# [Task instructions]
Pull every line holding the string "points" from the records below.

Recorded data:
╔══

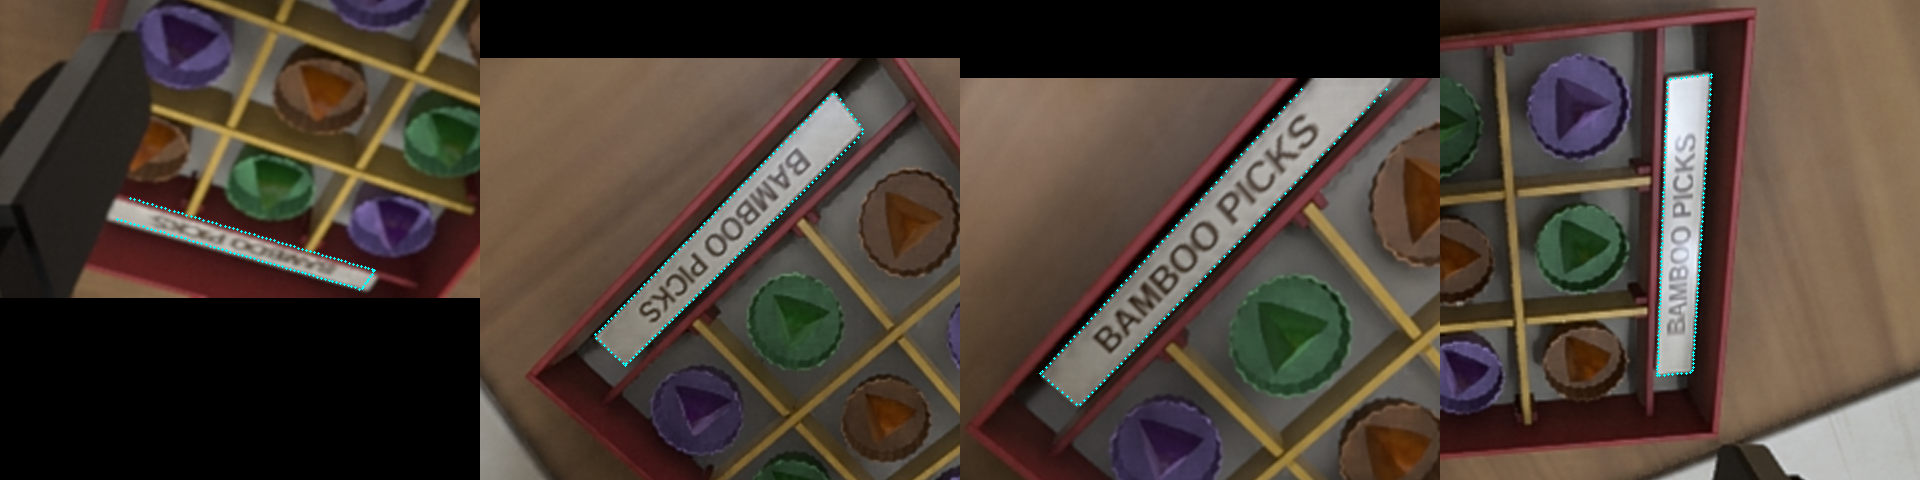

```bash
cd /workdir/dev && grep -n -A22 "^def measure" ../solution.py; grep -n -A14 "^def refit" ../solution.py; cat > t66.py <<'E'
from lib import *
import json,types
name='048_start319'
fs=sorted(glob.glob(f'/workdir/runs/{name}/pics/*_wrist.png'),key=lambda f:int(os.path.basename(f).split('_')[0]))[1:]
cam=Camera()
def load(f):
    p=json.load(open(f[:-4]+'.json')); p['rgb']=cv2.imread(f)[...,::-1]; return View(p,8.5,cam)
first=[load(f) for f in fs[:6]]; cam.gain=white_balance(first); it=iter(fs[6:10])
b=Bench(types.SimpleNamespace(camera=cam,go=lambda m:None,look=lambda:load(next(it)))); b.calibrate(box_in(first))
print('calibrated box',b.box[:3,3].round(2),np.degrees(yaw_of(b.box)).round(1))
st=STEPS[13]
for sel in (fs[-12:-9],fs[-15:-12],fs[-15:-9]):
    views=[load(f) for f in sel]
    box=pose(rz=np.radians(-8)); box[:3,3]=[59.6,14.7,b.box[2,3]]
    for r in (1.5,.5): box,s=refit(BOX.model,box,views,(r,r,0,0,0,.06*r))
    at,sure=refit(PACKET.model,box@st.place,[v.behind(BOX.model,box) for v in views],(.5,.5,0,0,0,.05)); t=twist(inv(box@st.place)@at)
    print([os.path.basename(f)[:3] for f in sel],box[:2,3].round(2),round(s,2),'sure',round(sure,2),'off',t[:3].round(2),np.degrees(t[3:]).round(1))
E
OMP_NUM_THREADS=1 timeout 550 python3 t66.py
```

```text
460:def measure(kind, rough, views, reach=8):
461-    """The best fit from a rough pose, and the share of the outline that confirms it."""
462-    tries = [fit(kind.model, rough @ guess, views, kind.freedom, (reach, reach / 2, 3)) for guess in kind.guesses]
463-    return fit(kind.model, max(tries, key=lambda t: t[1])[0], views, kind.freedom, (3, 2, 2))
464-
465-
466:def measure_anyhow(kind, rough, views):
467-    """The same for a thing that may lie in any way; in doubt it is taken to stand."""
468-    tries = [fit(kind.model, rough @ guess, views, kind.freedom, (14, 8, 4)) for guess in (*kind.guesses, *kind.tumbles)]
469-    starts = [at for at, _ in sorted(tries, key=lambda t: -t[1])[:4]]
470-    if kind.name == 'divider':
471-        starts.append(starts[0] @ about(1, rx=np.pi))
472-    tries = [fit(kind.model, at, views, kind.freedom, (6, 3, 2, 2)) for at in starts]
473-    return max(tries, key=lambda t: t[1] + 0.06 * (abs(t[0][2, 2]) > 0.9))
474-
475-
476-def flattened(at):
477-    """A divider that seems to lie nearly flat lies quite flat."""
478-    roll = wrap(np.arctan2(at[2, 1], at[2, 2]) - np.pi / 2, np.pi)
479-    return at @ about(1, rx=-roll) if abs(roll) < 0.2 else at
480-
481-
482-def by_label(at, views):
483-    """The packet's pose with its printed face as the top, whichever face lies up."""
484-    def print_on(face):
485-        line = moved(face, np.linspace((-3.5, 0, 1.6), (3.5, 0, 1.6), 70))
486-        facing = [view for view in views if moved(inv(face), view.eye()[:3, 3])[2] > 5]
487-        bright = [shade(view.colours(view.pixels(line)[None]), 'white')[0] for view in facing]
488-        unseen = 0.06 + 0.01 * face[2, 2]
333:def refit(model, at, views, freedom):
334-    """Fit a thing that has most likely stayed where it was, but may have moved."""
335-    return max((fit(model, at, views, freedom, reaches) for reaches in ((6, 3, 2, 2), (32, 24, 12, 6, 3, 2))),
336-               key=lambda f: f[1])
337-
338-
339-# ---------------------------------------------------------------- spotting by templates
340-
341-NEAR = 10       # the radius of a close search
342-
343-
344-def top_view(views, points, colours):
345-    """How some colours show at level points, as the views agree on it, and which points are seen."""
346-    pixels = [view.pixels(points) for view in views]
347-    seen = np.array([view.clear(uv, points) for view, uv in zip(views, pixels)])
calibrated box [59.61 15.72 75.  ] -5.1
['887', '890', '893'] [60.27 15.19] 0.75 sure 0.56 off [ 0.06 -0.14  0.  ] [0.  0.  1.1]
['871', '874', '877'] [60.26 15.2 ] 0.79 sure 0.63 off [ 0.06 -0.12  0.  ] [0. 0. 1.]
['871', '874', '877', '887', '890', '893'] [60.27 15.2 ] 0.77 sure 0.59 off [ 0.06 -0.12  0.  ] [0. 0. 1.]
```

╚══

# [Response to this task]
344-def top_view(views, points, colours):
345-    """How some colours show at level points, as the views agree on it, and which points are seen."""
346-    pixels = [view.pixels(points) for view in views]
347-    seen = np.array([view.clear(uv, points) for view, uv in zip(views, pixels)])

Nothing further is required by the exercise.